Guest workers from the Global South (e.g. Cuba, Vietnam, China) increasingly arrived to Hungarian industrial neighborhoods in the 1980s as a form of cheap labor for export production (textiles and machinery). They were exploited by both the sending and the Hungarian states. Exporting expertise and technology was an important way of generating state revenue, especially precious foreign currency, but was even used as a diplomatic tool to foster export investments in infrastructure, housing and production facilities. Much has been forgotten about how these exchanges shaped not only Hungarian cities, but the urban environments and developing industries of the Global South.

The map below indicates the export projects of the Hungarian industrial planning company IPARTERV in Africa and Asia, and a graph showing the share of exports from the company’s total revenues. Remarkably, in 1973 and 1974 more than 1/3 of the company’s revenue came from export projects. Similar trends could be seen in the case of other major state planning companies, such as VÁTI (urban and regional planning) or UVATERV (railway development). The company of IPARTERV had less export projects compared to more “globalized” institutions such as VÁTI, because it was more constrained by domestic state commissions. From the 1970s on, there was growing political pressure on these companies to produce convertible foreign currency for the socialist state, in order to pay for rising debt costs and increasing trade deficit due to uneven exchange that worsened by the 1980s.

Export projects of IPARTERV Hungarian state company until 1968–1988. transperiphery.com

IPARTERV company’s share of revenue from export projects, 1968–1987. transperiphery.com

The most valuable of these export projects were carried out in the capitalist West (mostly Europe), but some major industrial projects in the postcolonial South created a significant share of income. The map indicates that by the 1970s Hungarians “specialized” on specific regions, such as Algeria, which became an independent country in 1962 after a bitter anti-colonial war against the French. Algeria became so important that in a tv news interview an engineer student from the Budapest University of Technology said that his main carrier plan is to work in Algeria, because engineers made “good money” there. In the early socialist era Hungarian export projects in the planning and construction of healthcare buildings were so successful that the cover of the 1964 textbook “Hospital planning” depicted the earliest of such projects, a lung sanatorium in El Hassake, Syria in 1959.

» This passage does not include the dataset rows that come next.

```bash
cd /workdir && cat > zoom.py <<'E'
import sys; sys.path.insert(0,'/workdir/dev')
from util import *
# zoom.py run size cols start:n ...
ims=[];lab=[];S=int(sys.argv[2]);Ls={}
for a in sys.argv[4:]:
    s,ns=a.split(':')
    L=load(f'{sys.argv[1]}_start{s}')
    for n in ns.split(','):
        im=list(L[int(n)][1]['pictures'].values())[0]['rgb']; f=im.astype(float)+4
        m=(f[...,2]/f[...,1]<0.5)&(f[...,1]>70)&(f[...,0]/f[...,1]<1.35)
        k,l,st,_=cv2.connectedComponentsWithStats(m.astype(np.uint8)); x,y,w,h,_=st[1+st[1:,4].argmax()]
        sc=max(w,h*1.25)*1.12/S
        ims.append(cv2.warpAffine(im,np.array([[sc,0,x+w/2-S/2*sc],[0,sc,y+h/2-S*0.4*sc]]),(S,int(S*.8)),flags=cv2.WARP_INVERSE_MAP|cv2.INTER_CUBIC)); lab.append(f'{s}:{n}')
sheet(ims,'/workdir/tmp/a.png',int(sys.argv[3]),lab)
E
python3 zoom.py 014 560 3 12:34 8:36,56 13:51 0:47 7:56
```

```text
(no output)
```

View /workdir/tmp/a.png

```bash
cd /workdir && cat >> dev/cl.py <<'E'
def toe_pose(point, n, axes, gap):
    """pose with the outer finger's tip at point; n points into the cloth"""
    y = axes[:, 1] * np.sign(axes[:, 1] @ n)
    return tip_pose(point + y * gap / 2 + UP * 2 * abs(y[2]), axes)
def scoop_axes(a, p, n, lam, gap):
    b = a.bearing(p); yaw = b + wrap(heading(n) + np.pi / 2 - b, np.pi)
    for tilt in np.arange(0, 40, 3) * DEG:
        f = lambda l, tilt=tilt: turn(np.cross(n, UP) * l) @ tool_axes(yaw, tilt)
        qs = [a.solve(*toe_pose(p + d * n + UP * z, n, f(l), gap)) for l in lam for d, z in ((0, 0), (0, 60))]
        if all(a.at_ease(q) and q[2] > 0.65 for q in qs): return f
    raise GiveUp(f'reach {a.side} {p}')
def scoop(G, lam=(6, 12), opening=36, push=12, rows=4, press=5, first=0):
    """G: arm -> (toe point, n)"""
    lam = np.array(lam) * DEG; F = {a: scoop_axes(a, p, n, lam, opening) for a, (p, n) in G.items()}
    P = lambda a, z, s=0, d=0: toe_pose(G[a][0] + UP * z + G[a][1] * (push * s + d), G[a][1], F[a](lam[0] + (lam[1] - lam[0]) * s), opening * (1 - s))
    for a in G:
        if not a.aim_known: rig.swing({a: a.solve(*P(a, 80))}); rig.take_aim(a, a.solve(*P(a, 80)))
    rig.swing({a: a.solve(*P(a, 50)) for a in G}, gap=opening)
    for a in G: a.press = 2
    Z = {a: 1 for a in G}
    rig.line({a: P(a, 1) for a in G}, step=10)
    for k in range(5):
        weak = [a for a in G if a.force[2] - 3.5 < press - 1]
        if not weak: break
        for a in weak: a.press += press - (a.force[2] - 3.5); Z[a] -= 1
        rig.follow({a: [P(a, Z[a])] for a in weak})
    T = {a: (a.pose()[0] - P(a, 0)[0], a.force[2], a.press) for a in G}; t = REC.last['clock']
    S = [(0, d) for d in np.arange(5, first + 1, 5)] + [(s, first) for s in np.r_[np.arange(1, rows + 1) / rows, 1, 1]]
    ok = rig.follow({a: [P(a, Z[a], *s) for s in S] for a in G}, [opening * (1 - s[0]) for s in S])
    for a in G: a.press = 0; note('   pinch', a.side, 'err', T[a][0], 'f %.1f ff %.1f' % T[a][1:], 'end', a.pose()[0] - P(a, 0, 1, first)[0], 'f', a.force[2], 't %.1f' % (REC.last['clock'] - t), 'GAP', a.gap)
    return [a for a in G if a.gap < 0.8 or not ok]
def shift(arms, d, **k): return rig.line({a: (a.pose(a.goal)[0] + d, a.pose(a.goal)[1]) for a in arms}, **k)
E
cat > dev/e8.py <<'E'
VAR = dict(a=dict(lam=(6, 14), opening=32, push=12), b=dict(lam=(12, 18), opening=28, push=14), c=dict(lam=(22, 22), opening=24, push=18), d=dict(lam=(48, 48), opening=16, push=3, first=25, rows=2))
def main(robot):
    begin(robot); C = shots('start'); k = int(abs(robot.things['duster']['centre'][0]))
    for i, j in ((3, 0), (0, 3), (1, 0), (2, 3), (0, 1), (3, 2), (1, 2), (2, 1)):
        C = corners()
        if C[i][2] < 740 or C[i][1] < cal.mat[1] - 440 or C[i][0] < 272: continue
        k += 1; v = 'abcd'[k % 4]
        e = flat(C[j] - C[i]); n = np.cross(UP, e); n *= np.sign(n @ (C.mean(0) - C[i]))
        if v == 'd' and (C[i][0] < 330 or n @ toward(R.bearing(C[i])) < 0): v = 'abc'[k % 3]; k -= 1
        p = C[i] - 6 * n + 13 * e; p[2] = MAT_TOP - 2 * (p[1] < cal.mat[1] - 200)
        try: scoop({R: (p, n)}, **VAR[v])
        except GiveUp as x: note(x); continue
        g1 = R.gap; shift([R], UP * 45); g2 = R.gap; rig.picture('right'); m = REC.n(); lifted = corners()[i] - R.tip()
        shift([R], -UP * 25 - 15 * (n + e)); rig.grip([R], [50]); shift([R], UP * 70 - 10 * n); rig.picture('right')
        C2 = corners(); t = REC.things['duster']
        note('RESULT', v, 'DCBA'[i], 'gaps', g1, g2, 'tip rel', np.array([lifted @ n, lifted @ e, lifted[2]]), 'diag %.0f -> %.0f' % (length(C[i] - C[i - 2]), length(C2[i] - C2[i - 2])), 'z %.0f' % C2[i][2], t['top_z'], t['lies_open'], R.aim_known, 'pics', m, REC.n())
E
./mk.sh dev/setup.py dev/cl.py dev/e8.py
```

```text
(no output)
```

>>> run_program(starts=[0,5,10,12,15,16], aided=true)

Architectural and industrial development projects (housing, schools, hospitals, industry) and the working office of Hungarian planners of the KÖZTI state company in Algeria, Syria and Nigeria. Photos: KÖZTI, Zoltán Boór & IPARTERV state company archives courtesy of János Dobai. transperiphery.com

Tracing Transperipheral Movements in the World-System

We need to rediscover our important Eastern European connections to the Global South, which have been largely forgotten after 1989. After the system change, the indebtedness of the economy and resultant West-driven privatization led to the dissolution of the socialist system and the dismantling of most of these connections, institutions and trade networks. This put a stop to socialist globalization and the often successful exchanges and export industries that had been driven by the structural pressures of semiperipheral economic integration into the world economy.

Citation: Ginelli, Z. (2022): Decolonizing the City? Traversing Urbanscapes in the World-Systemic Transperipheral Histories between Socialist Hungary and the Global South. Paper for the conference ‘Urban Inequalities: from Right to the City to Taking (Back) Control’, 17–19 June, 2022, Sofia. zoltanginelli.com, 24 April.